The GREENAWAY WORKSHOP was created in 1981 to provide useful work for adults with long term health issues in Derbyshire, within the limitations of their individual abilities, be they physical or mental.
Following negotiations between local organisations, most notably the Rotary Club of Matlock, and the County Council, the workshop was built by Derbyshire County Council.
The opening ceremony was performed by Matthew Parris MP on 20th November 1981 and, on the 27th July 1982, the Workshop was visited by HRH Princess Anne.
The workshop is the fulfilment of an idea conceived by the Vocational Service Committee of the Rotary Club of Matlock. John Jillings was Chairman of this committee as well as being Director of Social Services. Whilst other small places had facilities for sheltered workshops, there was nothing similar in the Matlock/Darley Dale area, despite the obvious need
A group of Rotarians looked at one such workshop in Lincolnshire to see what provision was possible. This workshop was a renovated and adapted but unused village school. It was managed by a committee who raised money towards equipment for use in the workshop.
The Derbyshire Social Services, along with the Rotary Club, decided that it would be feasible to establish a similar workshop within the Matlock area, and the Social Services undertook to provide the building. Fortunately money was found at fairly short notice and a building was erected. A public meeting was called and was attended by 13 people, it was decided to form a committee made up of representatives from the organisations in the town – Rotary, Inner Wheel, Round Table, Ladies Circle, Rotoract, Lions Club, Mencap Society, Multiple Sclerosis Society, Social Club for the Disabled, a representative from the County Council and also from Social Services, with two members of the workshop to be invited onto the committee.
The aim of the workshop was to provide therapeutic work for up to 20 people with a disability, living in the West Derbyshire area. It was decided that the activities of the workshop should not be over ambitious, or based on expensive technology.
The workshop is open to individuals with physical or mental disability, those mainly living in the Derbyshire Dales area, who are unable to go into full employment, but can manage to do therapeutic work in a social environment. The workshop opened in September 1981 with a staff of one and a workforce of seven; we now have a workforce of some 15 adults. The work was a bit limited at first – repairing rush seating and chair caning. At that time the workshop was only open for 3 days a week.
Matlock Round Table carried out research into the possibilities of establishing printing facilities. They got expert advice as to what type of machinery to have and what type of work was possible to be undertaken by disabled people. They donated the money for the letterpress. With the letterpress we were able to begin printing tickets, programmes, stationery etc. It soon became apparent that with a litho press we could offer greater facilities to businesses and organisations; again expert advice was sought.
This time we received marvellous help from Reverend Norman Bray and, under his guidance, we purchased a second hand machine.

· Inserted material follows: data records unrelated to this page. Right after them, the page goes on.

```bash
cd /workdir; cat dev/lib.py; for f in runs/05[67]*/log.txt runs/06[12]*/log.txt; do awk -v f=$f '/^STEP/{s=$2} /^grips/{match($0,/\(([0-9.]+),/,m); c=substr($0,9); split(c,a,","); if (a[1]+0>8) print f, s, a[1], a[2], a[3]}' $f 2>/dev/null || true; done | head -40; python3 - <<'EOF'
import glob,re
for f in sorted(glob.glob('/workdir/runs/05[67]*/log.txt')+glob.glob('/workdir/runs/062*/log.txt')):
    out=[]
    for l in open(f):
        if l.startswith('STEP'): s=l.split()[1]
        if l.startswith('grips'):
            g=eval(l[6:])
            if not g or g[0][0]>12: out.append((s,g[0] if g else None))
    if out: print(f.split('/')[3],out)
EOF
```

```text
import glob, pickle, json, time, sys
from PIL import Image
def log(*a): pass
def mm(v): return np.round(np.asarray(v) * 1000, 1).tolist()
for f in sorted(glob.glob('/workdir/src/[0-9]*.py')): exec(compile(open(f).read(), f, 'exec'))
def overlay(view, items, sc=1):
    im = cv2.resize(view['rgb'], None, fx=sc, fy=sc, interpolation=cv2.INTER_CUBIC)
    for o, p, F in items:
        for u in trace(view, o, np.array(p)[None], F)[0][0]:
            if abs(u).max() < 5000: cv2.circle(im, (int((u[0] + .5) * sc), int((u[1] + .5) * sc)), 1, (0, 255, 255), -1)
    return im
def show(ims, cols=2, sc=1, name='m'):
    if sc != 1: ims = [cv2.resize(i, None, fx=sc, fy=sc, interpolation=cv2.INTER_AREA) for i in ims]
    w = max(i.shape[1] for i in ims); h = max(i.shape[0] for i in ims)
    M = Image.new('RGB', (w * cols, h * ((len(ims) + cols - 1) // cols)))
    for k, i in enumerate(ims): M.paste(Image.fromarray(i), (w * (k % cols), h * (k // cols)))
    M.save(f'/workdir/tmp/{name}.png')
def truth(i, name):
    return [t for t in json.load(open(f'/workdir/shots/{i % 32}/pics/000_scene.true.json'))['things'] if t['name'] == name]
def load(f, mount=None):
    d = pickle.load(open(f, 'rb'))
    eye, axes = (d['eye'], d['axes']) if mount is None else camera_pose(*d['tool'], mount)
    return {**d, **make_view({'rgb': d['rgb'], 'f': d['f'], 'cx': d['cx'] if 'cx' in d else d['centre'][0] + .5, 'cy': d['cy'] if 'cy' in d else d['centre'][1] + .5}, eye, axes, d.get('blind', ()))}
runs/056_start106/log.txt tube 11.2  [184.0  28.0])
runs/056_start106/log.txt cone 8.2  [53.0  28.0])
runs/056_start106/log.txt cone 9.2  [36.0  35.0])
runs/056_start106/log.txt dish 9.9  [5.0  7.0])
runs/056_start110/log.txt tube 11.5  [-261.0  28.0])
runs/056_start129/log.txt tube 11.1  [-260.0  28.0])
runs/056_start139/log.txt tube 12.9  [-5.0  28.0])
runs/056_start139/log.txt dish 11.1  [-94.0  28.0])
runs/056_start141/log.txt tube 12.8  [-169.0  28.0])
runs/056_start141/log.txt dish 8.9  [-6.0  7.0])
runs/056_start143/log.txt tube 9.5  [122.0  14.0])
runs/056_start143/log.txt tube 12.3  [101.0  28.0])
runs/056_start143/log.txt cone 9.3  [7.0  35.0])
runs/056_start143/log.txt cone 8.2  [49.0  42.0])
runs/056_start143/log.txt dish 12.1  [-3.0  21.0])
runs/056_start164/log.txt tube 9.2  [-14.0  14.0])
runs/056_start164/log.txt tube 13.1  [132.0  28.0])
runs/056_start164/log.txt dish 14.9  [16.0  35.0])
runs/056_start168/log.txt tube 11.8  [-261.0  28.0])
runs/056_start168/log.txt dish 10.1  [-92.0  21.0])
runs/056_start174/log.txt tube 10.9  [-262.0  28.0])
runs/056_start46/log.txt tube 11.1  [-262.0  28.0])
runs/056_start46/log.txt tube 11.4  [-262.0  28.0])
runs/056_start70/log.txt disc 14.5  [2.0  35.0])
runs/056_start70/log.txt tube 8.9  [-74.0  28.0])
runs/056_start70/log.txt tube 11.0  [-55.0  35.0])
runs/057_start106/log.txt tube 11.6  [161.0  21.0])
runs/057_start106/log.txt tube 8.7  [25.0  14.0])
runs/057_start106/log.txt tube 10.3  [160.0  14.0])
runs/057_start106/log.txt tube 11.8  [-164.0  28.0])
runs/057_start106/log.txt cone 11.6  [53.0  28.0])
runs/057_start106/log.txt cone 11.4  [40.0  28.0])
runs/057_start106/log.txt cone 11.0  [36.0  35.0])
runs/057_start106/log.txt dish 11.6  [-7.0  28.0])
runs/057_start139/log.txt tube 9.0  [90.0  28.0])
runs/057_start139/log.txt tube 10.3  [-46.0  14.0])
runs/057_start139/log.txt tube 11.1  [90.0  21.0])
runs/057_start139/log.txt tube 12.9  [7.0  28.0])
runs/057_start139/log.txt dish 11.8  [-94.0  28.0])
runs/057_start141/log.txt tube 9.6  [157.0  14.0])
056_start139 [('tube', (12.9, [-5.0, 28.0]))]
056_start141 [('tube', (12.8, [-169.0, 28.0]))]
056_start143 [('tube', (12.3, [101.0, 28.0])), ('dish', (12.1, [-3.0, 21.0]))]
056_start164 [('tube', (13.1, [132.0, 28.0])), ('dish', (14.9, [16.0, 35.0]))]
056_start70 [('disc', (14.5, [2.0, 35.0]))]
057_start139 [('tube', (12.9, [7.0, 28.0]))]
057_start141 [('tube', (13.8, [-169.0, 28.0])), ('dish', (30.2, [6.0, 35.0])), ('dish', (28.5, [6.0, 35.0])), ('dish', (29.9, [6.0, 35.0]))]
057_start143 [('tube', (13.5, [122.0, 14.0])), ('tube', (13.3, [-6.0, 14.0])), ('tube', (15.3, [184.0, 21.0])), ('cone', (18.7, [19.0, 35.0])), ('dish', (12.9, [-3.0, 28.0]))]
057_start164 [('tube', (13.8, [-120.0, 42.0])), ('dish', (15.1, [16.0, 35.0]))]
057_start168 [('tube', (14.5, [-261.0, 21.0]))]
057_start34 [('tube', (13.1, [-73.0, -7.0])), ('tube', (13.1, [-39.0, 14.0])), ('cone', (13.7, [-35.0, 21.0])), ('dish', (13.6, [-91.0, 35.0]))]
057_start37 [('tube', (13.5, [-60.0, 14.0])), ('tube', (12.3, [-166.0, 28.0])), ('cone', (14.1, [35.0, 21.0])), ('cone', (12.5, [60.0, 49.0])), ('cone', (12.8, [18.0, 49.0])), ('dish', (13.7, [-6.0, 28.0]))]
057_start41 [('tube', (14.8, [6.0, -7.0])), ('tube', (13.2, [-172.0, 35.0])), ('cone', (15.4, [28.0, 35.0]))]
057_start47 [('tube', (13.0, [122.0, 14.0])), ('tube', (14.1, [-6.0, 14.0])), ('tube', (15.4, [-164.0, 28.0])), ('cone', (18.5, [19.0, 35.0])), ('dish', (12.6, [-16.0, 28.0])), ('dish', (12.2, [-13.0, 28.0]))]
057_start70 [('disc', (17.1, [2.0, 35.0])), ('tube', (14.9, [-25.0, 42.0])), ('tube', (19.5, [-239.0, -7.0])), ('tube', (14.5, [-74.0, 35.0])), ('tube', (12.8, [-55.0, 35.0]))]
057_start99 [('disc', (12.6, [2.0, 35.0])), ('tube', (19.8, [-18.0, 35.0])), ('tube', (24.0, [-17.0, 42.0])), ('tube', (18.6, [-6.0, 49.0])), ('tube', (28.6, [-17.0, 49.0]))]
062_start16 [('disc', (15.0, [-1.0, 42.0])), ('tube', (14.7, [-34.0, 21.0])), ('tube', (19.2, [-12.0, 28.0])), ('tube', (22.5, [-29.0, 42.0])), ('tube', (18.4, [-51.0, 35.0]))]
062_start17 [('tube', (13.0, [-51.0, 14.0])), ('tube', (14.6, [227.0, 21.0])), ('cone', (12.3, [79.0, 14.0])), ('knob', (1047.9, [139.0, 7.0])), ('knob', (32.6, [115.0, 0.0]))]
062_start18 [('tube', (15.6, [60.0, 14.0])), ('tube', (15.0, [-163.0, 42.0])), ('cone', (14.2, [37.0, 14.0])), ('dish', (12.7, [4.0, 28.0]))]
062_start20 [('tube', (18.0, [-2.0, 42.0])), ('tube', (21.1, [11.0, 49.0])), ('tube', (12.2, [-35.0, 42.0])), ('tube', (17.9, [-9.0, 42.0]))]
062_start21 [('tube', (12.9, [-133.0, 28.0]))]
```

Although Rev’d Bray has moved from the area we still hear from him from time to time. We have now purchased two more machines from him. It is great to have someone who knows our limitations and would not try to sell us anything that was technically outside our needs and capabilities.
Derbyshire County Council has supported the workshop from the start. Due to Council Tax capping our grant was cut by 50%, and this was very worrying for us. In fact we came very close to having to close down. We held two events to raise money but they came nowhere near the £3800 that we had lost from our grant. Local organisations have been very good to us, particularly Matlock and Bakewell Rotary Clubs – they donated money to the workshop that has kept us going. Thankfully our grant has since been reinstated.
In 1981 the staff did not receive any remuneration. Today some only receive minimum permitted earnings because of the other benefits they receive. It does seem hard as everyone does a good day’s work. We can pay travel allowance, which helps a little.
The work continues to come in; it took 7 years to achieve the restoration of 1,000 chairs, but the following year they did 500! It still amazes us where people keep finding the chairs.
In past years, we have attend both Ashover Show and Chatsworth Show. By showcasing the skills used in the workshop at the events we have also generated work and spread our name over a wider area. Chairs from Chatsworth Estate and the Crooked Spire church in Chesterfield have been repaired at GREENAWAY WORKSHOP. We will tackle all jobs large or small – we don’t mind.